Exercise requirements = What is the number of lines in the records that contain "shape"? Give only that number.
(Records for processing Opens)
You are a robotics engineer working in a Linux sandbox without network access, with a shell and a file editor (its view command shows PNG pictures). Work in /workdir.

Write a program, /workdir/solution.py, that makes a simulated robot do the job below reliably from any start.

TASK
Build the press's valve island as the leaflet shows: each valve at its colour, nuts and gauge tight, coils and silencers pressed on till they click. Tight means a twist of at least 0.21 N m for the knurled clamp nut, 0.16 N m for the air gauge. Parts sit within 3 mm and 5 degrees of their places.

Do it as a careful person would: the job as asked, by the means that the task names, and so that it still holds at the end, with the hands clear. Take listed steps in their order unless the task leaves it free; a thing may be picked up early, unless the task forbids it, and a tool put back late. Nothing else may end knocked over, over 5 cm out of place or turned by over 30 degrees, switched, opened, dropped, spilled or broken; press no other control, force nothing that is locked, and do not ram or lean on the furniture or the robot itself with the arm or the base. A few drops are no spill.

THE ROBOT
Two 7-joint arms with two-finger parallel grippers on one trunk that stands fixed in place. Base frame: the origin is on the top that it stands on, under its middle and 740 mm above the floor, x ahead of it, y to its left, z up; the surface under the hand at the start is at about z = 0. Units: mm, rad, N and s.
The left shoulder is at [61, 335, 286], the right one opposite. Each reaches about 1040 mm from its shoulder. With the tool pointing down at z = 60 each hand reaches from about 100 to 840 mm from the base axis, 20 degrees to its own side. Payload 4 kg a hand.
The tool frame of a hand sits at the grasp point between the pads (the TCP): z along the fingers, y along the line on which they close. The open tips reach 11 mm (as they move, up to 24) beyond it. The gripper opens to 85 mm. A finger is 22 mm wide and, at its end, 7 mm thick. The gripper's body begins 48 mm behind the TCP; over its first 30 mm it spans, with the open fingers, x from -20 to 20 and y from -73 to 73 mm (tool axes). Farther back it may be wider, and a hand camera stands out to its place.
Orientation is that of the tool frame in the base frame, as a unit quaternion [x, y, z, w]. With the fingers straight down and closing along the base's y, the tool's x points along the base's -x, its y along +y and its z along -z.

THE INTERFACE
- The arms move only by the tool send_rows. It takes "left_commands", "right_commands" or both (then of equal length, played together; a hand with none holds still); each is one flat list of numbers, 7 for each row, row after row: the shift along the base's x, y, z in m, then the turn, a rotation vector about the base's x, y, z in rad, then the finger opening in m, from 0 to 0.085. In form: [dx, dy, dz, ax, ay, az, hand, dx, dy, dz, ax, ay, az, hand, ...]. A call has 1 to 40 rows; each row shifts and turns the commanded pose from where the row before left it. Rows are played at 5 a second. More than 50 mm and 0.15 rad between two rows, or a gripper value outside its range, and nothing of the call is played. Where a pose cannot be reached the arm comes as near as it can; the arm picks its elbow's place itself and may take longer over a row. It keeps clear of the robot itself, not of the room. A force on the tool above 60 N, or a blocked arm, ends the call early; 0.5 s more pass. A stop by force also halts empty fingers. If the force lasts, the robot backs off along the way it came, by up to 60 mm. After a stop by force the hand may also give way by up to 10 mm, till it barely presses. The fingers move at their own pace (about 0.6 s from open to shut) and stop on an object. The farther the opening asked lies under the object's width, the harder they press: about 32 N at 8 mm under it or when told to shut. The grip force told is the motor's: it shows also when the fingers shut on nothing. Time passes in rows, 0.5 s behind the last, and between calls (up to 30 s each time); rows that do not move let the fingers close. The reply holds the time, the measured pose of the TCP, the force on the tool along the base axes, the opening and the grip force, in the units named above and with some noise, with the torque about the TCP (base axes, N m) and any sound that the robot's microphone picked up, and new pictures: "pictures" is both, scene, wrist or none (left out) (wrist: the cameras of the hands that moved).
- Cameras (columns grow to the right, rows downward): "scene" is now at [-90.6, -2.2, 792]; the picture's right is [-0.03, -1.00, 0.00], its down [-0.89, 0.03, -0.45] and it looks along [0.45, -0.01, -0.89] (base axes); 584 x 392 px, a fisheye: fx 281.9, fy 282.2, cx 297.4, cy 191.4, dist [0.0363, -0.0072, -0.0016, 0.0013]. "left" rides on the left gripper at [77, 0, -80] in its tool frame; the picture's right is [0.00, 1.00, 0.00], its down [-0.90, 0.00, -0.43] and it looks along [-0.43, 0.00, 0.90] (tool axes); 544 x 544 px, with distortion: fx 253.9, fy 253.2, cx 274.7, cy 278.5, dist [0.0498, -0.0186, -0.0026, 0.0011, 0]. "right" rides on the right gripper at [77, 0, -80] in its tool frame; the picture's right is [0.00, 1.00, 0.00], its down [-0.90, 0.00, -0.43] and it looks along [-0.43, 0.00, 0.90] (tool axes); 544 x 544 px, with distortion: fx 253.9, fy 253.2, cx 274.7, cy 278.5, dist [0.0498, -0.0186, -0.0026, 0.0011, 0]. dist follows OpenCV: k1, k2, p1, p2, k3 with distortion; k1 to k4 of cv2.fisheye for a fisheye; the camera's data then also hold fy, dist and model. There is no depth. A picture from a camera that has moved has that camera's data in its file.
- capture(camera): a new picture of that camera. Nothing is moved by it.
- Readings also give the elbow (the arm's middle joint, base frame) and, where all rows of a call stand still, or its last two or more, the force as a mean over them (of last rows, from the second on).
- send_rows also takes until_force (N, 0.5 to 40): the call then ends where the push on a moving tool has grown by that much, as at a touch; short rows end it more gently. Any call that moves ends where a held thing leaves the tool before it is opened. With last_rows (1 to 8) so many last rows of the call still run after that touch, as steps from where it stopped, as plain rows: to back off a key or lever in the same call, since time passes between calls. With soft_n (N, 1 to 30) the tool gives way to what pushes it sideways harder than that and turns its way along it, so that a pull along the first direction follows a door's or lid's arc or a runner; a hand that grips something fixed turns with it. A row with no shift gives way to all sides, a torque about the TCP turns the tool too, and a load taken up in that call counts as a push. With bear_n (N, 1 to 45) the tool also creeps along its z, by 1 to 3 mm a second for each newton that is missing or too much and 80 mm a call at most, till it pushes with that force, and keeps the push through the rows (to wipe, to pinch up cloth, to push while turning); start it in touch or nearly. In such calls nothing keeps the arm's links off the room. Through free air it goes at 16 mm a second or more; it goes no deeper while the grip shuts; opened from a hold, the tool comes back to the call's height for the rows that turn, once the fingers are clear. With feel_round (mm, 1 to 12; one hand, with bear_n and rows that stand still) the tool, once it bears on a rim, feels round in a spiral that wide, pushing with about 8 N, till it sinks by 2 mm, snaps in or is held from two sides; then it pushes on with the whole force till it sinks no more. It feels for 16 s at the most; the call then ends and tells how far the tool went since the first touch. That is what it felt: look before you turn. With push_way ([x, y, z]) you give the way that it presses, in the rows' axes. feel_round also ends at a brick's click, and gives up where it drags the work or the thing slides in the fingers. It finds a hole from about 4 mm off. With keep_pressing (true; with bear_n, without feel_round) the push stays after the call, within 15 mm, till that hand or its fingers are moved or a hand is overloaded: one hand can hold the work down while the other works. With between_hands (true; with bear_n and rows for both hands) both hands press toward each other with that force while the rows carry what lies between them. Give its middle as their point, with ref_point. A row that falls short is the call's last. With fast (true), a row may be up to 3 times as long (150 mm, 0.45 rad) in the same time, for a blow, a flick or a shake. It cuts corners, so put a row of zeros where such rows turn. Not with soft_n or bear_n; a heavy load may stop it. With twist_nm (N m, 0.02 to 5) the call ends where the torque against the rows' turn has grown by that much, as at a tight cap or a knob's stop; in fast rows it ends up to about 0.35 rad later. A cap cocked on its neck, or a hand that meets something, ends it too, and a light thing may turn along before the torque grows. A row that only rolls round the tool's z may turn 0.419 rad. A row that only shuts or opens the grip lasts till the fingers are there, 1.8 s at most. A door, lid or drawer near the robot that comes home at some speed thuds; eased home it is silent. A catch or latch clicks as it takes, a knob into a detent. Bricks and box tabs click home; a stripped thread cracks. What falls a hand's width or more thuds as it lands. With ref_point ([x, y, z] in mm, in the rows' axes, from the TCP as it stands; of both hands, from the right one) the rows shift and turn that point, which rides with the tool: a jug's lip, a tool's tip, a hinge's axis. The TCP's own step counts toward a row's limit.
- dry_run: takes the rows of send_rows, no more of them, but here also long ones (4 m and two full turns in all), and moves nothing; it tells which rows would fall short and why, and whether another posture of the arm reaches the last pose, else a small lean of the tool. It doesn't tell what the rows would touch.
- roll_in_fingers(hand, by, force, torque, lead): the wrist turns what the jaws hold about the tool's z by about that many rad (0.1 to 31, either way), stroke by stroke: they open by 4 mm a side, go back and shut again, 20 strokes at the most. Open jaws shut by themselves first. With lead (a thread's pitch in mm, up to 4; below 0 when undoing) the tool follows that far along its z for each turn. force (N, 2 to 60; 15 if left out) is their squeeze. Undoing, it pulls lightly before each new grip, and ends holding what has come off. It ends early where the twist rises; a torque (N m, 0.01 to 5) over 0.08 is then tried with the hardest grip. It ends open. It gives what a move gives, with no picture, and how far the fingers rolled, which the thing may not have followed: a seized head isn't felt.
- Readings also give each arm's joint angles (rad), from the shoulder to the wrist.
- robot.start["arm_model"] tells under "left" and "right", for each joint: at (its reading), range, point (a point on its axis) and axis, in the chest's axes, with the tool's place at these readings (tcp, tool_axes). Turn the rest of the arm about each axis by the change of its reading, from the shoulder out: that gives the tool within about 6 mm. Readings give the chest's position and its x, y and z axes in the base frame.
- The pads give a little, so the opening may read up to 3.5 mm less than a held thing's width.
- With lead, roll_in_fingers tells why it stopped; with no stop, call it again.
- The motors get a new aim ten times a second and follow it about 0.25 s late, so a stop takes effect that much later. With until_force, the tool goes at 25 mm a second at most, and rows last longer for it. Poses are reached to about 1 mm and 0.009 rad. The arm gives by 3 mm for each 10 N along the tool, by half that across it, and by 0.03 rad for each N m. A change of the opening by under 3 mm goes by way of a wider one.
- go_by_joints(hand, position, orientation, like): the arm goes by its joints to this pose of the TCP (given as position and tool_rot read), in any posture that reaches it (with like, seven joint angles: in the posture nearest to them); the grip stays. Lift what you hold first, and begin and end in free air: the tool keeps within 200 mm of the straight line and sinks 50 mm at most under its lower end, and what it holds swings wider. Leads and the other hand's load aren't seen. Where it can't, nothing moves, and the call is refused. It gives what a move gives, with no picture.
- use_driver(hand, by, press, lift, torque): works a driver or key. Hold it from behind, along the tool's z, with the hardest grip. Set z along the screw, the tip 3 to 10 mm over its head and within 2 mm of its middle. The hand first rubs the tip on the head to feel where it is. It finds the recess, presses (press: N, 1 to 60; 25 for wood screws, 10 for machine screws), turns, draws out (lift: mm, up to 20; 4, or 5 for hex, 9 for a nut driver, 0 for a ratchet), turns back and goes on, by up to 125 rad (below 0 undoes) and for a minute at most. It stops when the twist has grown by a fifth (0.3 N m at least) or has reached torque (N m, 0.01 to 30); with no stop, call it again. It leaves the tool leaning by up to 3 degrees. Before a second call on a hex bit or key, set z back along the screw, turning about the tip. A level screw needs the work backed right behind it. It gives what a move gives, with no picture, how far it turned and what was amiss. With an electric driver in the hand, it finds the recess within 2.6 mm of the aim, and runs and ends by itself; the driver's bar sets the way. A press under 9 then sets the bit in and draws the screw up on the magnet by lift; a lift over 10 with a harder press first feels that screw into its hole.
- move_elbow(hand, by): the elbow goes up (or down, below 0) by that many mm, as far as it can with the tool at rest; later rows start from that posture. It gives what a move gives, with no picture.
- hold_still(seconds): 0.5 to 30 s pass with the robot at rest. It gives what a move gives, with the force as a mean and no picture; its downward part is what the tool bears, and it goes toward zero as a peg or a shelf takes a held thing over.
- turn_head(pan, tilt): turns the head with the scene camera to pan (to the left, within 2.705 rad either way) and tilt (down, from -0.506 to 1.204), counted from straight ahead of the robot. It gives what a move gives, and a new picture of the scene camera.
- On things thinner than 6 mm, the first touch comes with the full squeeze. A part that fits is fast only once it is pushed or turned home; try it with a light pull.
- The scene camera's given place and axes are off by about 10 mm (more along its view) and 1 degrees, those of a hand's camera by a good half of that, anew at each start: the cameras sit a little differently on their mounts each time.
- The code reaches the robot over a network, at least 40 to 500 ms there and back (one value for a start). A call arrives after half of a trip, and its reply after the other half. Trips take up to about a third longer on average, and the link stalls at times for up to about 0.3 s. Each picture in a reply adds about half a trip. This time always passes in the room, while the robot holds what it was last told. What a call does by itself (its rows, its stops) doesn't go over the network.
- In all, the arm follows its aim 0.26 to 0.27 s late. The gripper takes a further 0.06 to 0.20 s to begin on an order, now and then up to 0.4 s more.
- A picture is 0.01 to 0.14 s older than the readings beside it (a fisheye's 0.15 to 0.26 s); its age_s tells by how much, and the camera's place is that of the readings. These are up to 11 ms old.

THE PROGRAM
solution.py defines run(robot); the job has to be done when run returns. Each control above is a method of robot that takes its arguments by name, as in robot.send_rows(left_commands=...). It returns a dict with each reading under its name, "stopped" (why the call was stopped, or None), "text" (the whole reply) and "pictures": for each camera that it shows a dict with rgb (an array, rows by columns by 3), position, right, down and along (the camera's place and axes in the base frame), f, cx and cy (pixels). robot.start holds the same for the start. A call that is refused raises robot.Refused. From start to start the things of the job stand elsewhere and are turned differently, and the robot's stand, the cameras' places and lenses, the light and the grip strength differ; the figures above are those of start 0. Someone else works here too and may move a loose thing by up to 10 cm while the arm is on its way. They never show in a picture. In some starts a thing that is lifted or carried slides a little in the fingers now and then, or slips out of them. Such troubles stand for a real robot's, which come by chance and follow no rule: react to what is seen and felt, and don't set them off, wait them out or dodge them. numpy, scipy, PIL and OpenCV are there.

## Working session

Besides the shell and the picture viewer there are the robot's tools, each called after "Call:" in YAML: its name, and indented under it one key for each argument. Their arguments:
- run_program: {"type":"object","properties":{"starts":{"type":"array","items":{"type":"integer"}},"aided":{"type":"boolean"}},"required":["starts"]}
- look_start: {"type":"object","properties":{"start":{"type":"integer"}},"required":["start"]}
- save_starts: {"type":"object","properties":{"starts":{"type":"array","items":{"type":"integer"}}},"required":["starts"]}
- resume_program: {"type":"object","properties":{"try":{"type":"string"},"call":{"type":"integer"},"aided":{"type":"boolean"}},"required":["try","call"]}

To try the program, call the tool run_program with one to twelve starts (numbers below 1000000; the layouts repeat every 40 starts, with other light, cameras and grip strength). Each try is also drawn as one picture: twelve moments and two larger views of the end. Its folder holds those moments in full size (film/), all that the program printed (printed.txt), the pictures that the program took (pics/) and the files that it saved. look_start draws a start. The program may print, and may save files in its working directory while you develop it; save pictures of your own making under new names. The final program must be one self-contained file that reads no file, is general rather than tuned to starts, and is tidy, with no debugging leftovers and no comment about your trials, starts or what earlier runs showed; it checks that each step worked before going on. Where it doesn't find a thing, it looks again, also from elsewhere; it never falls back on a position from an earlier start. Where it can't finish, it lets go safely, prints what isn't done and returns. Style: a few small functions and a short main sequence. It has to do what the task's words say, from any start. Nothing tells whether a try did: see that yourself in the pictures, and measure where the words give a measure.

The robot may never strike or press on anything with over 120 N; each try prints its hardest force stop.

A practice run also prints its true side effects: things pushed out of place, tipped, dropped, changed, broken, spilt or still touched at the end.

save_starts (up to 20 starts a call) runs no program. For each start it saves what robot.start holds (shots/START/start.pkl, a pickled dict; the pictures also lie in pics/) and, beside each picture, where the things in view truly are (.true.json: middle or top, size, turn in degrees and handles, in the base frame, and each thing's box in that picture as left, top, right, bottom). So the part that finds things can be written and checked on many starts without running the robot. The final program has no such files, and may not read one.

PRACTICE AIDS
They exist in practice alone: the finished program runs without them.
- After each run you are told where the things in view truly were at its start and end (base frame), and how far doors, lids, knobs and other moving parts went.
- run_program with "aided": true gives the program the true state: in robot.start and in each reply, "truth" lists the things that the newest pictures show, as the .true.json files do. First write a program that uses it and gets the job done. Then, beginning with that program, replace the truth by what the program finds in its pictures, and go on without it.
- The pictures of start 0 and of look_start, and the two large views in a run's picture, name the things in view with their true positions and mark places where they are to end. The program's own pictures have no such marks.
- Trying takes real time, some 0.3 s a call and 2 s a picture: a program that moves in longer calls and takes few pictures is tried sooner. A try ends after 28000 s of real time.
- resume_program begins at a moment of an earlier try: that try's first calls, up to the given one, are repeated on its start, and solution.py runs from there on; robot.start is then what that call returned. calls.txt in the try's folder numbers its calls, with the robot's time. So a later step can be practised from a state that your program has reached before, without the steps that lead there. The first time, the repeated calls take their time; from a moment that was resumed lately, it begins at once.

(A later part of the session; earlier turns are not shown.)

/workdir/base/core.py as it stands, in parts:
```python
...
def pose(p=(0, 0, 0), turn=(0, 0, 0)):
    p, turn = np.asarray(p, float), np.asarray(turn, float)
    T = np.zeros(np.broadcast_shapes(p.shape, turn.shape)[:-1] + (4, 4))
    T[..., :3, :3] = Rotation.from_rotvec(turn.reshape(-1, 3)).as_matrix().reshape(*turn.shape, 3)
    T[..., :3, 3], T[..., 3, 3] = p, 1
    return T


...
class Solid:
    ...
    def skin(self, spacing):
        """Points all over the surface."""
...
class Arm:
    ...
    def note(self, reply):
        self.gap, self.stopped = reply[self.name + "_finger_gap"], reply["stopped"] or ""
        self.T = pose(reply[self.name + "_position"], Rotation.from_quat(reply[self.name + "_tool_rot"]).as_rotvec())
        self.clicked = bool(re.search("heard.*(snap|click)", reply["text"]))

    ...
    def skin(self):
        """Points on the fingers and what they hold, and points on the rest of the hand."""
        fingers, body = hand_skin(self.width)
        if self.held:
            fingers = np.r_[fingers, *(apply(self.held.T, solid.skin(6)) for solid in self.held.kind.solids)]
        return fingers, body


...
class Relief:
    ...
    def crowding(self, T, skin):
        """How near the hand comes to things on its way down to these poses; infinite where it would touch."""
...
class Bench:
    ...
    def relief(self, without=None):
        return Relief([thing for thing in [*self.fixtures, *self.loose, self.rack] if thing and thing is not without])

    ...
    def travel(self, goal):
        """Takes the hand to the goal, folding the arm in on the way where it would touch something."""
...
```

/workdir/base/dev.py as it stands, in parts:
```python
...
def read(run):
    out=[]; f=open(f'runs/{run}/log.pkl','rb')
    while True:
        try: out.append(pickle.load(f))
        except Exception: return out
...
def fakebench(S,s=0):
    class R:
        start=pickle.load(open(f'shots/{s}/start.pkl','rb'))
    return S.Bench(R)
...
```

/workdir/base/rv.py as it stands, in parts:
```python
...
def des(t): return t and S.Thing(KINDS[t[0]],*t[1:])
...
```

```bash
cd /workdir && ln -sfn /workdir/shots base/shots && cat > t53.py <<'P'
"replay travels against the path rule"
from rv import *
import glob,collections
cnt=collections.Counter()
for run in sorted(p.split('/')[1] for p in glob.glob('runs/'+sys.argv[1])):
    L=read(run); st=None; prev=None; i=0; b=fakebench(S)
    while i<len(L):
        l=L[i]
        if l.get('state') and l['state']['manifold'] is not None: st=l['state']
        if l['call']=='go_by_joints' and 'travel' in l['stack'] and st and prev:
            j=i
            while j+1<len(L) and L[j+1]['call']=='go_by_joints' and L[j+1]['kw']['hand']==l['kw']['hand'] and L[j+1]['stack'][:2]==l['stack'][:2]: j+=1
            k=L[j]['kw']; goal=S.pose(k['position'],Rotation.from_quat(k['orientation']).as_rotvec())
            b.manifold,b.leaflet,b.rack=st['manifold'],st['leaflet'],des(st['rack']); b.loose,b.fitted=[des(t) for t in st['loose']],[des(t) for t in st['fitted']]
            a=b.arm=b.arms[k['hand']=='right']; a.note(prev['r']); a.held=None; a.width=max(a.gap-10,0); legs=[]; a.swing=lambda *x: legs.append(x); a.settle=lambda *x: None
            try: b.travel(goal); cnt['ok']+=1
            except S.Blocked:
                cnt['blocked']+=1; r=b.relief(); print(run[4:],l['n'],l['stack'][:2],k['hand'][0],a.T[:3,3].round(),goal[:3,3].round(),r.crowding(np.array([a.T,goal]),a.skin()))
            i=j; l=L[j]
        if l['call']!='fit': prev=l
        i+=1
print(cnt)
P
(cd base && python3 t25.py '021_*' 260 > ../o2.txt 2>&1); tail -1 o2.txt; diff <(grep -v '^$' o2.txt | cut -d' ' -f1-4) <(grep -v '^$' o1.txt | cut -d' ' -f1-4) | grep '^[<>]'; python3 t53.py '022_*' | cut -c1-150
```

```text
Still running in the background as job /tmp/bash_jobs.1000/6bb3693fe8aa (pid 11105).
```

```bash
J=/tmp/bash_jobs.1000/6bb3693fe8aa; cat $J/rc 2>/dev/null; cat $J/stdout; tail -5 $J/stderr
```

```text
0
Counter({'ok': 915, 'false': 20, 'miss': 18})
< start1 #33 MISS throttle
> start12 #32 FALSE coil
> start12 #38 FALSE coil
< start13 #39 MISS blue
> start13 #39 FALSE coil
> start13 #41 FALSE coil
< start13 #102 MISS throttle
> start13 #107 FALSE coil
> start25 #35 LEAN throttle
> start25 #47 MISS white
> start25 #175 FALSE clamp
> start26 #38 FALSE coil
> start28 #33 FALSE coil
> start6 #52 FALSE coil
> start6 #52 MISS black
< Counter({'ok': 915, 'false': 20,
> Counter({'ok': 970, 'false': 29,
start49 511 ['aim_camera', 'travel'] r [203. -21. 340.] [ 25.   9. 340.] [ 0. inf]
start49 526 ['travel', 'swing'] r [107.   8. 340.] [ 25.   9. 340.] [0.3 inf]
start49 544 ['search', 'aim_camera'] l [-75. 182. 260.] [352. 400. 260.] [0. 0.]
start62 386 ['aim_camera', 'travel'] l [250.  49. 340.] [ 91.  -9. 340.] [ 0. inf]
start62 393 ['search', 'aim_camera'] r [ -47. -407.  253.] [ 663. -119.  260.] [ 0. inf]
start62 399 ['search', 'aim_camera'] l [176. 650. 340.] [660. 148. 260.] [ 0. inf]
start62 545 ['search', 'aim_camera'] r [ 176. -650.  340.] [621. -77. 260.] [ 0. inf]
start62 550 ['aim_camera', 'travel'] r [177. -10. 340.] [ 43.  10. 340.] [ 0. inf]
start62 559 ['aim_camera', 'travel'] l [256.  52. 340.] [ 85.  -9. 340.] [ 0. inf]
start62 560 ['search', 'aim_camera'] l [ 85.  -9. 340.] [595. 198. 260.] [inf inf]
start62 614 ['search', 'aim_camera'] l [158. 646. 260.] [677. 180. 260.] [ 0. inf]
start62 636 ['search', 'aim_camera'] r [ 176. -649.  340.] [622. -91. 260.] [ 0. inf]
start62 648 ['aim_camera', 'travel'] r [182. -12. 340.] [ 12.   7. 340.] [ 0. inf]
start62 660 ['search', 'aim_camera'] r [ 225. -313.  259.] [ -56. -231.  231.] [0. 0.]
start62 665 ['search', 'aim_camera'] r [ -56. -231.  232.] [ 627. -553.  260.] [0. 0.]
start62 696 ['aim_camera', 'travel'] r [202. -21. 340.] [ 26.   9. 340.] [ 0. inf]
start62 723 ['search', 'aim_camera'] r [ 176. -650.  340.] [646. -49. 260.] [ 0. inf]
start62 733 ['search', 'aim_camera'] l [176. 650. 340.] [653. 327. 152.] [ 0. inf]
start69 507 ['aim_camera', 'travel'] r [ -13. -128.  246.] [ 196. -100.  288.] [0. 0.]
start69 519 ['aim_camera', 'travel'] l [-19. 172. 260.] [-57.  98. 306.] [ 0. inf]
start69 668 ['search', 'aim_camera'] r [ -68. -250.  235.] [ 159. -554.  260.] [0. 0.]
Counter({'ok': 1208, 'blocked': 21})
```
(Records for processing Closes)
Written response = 2